Although currently only about one percent of US trips are done by bicycle, there is significant geographic variation. Differences across communities, along with much higher cycling rates observed in other places around the world, indicates large potential bicycling demand for daily travel in the US. In response, many communities are developing and implementing bicycle master plans that include a range of bikeway infrastructure aimed at making riding more appealing, including separated paths, protected (or separated) bike lanes, striped bike lanes, bicycle boulevards, sharrows, route signage, and intersection crossing aids. Given limited resources, planners and engineers need tools to estimate the effects of new infrastructure on behavior. How many more people will ride a bike if a city builds out their planned bicycle network? Which competing project options provide the most bang for the buck? Those are the questions communities are asking, but that our current tools do a poor job of answering.

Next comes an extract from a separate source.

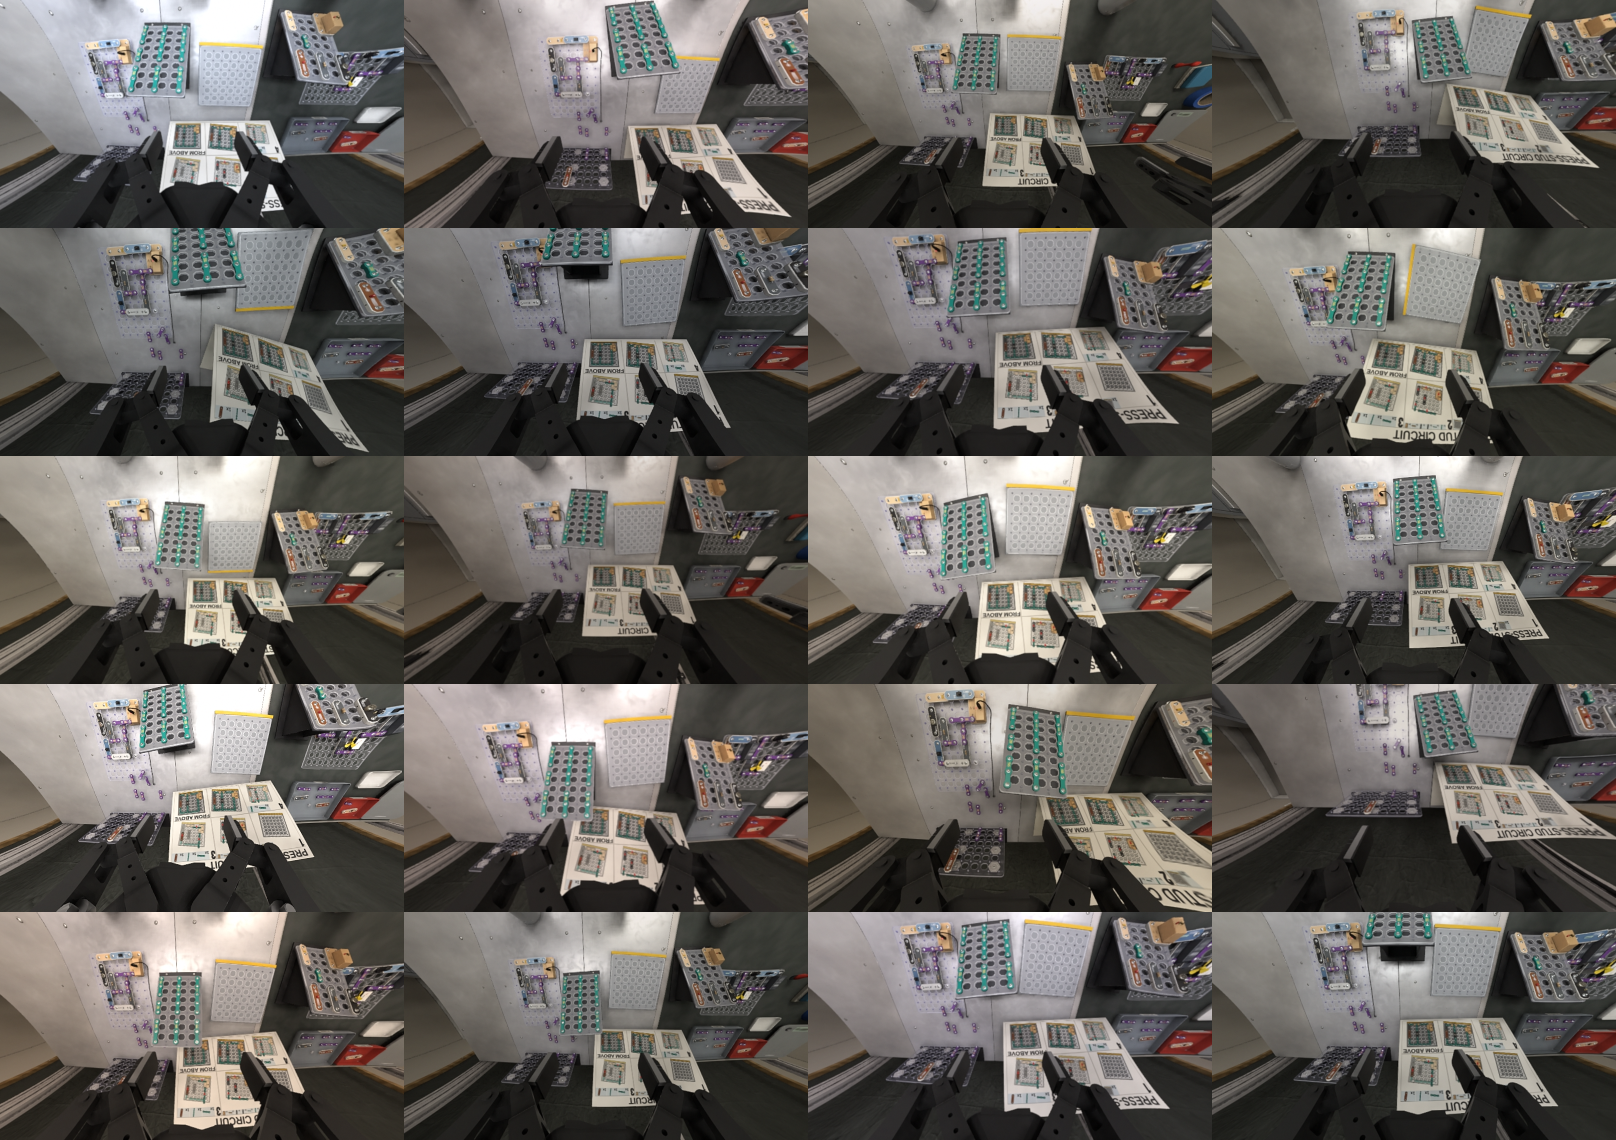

Recent research has sharply advanced our understanding of bicyclist—and potential bicyclist—preferences for different types of bikeways. This project translates that emerging research into a GIS planning tool that is relatively simple and quick to apply but also powerful enough to answer questions about how specific bicycle network changes might impact ridership. Inputs are data on bicycle networks, such as bikeway types, slope, and intersection features, along with local data on origins and destinations and/or widely available Census data. Outputs are quality of connections and predicted bicycle commute rates at Census Tract level under different planning scenario conditions. Scenarios can be compared by incorporating planned bikeway network, population, or land-use changes. The methods allow side-by-side analysis of both the overall impact of a project or plan and the geographic distribution of impacts on connectivity and bicycle commute rates.
This project extends existing sketch tools by improving sensitivity to specific bicycle infrastructure changes and by explicitly linking network connectivity changes to bicycle use outcomes. The GIS tools developed seek to make available to a wider audience analysis methods formerly only available in complex regional travel demand models in a handful of regions.